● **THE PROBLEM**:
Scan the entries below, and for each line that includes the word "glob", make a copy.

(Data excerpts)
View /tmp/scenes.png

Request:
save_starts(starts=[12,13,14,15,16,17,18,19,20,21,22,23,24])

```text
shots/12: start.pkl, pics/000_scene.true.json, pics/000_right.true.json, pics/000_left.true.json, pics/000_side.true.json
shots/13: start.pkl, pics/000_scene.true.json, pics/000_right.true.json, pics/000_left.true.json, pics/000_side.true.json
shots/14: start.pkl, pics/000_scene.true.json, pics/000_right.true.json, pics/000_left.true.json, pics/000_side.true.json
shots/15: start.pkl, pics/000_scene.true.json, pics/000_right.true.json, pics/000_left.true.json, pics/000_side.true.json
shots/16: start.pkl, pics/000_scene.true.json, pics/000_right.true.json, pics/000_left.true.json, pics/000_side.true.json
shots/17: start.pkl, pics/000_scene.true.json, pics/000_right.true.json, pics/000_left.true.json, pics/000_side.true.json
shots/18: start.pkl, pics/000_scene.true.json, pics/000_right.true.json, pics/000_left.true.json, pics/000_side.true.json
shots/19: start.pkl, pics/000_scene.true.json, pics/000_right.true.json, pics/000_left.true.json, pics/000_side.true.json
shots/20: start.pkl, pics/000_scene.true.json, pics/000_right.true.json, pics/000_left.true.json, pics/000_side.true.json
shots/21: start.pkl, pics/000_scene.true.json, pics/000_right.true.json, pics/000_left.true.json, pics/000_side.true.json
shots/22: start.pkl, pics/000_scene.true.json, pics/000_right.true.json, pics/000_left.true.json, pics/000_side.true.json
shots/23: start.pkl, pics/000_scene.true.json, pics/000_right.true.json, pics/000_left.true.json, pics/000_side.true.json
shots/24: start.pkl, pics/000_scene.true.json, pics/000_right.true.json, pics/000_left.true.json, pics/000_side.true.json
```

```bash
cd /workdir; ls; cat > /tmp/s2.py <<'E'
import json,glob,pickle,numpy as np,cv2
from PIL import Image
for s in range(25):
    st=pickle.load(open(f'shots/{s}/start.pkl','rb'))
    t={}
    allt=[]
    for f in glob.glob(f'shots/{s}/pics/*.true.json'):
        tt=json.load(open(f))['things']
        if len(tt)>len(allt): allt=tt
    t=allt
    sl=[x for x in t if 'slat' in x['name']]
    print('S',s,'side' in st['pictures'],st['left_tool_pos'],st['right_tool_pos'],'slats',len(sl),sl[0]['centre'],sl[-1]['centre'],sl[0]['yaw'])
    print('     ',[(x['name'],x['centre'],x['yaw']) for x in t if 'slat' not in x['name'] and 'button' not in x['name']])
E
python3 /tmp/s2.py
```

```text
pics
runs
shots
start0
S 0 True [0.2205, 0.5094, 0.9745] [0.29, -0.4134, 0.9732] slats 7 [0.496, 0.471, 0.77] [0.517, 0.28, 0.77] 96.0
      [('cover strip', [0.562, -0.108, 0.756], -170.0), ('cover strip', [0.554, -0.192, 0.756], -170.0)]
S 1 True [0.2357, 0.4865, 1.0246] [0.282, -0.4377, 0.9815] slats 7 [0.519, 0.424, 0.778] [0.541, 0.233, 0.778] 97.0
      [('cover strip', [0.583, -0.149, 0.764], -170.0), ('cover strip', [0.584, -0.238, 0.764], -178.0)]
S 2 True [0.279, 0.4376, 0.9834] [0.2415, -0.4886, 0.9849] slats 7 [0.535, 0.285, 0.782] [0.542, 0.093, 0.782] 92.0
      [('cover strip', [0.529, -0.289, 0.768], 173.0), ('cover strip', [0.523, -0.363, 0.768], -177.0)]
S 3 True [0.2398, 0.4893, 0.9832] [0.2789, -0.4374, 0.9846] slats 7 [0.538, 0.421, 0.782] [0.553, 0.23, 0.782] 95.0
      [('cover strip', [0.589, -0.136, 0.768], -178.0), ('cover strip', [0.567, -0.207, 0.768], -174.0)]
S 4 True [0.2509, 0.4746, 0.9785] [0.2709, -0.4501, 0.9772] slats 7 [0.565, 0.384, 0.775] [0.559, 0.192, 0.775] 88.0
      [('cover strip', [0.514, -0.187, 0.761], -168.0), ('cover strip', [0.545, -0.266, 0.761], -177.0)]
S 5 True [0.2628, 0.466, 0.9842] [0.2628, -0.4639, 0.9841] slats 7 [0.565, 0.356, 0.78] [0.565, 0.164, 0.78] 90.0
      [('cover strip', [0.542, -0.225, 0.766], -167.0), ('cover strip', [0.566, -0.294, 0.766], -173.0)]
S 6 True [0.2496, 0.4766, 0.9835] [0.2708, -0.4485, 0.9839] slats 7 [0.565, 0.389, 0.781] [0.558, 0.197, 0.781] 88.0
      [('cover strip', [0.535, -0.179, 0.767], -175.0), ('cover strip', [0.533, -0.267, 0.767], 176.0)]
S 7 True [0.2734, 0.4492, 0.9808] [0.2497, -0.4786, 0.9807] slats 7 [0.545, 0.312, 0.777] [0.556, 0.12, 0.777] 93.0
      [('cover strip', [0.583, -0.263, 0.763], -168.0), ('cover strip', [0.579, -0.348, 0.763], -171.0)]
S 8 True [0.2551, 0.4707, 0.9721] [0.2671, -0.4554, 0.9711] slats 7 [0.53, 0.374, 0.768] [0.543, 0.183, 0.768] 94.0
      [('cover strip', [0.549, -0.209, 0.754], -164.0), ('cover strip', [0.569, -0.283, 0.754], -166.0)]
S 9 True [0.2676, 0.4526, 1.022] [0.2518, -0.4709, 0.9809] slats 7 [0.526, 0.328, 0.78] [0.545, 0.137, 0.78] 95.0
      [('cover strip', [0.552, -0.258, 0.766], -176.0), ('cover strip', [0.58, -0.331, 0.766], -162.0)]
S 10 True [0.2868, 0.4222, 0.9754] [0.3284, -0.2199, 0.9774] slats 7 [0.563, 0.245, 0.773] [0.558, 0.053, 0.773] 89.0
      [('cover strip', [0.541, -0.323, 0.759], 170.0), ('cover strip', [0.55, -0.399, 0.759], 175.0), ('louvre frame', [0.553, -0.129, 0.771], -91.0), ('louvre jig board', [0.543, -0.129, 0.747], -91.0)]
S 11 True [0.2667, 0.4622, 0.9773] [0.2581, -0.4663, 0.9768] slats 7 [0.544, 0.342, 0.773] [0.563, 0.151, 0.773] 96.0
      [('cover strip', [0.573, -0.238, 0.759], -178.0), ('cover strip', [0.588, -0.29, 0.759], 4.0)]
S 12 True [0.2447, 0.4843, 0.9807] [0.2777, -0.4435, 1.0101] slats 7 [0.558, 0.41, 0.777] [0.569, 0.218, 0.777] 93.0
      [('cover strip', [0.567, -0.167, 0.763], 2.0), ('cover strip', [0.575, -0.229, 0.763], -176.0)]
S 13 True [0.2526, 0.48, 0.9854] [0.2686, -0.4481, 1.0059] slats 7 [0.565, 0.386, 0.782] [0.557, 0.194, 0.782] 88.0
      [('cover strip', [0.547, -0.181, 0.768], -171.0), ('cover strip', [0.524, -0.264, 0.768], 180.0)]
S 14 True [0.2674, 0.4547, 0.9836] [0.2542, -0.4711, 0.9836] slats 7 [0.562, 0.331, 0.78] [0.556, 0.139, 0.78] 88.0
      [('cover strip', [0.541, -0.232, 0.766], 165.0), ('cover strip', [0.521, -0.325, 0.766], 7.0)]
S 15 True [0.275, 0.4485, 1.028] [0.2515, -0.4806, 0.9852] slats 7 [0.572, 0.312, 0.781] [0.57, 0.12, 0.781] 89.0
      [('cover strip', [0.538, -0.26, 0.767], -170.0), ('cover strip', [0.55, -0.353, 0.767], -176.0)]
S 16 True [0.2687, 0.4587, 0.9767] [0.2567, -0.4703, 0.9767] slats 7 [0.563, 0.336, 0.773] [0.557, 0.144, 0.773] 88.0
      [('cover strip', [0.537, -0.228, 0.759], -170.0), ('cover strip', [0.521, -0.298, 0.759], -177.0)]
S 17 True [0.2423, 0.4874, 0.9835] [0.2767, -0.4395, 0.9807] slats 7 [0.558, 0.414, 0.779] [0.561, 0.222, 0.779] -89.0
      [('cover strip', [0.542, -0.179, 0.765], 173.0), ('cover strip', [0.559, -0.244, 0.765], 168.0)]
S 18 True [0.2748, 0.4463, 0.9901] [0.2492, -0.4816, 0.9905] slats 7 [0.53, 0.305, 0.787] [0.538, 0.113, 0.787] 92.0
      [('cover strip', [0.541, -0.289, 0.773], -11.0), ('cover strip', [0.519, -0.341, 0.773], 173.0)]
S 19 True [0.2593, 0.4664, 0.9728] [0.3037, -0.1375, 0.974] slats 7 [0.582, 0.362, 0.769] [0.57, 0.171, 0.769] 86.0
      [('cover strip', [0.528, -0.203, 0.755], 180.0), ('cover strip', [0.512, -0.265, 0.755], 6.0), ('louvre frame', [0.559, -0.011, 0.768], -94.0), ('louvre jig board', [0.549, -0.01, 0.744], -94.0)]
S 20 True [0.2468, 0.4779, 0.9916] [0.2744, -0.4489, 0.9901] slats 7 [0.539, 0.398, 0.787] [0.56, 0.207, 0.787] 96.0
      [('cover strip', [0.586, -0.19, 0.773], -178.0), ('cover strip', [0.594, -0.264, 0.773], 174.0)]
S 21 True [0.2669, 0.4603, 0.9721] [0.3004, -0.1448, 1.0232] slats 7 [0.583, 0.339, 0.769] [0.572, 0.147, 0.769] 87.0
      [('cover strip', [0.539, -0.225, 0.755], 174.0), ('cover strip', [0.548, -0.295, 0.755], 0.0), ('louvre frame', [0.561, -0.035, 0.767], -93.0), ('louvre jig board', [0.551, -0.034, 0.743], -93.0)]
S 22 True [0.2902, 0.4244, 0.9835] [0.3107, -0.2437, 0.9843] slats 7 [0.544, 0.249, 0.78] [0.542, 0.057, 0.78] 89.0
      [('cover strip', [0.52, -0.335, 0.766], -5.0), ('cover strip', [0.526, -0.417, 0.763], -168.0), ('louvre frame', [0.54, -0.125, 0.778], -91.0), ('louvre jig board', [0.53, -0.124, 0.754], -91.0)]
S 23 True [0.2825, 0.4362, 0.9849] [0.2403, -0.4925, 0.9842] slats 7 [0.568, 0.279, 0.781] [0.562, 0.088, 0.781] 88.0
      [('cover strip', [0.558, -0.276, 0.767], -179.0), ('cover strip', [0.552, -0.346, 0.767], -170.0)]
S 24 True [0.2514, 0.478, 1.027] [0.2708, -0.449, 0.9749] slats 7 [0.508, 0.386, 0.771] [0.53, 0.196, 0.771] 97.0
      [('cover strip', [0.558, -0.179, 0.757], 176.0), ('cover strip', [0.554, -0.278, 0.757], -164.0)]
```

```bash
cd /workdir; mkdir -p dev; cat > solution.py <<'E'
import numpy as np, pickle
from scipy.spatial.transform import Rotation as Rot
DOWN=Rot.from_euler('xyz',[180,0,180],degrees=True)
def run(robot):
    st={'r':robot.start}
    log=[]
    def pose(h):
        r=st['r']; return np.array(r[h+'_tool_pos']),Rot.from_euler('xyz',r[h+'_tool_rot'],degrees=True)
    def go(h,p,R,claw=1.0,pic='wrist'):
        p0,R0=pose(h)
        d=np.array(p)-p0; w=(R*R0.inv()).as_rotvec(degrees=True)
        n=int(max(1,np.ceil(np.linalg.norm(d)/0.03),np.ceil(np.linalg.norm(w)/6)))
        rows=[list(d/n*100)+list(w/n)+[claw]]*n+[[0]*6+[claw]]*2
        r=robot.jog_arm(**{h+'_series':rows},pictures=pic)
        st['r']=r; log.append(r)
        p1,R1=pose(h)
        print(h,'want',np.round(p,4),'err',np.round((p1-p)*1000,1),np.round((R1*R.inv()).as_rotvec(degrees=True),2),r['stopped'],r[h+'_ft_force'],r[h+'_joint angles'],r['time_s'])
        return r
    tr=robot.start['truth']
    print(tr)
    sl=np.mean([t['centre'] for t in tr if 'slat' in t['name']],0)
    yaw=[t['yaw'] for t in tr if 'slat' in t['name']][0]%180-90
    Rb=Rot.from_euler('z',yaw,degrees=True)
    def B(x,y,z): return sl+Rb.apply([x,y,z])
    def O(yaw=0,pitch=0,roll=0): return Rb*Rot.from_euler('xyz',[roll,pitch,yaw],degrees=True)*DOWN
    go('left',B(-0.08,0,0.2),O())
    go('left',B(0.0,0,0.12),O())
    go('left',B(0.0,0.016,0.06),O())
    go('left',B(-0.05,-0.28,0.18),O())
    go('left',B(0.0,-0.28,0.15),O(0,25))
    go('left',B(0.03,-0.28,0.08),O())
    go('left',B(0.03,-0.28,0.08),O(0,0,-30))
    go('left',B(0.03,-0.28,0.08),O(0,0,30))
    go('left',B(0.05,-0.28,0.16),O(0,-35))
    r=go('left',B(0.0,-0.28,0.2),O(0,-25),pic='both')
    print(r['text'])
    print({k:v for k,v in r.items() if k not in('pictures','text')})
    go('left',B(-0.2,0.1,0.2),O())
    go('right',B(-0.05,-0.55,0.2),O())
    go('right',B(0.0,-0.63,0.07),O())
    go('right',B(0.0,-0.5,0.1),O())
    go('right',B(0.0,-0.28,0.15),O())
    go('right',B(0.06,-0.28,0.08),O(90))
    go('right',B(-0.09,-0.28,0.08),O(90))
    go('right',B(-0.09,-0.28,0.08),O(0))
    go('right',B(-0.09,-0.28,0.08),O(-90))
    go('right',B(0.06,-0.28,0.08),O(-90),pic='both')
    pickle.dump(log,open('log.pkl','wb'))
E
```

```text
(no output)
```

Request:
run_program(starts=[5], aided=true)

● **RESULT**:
import json,glob,pickle,numpy as np,cv2
    for f in glob.glob(f'shots/{s}/pics/*.true.json'):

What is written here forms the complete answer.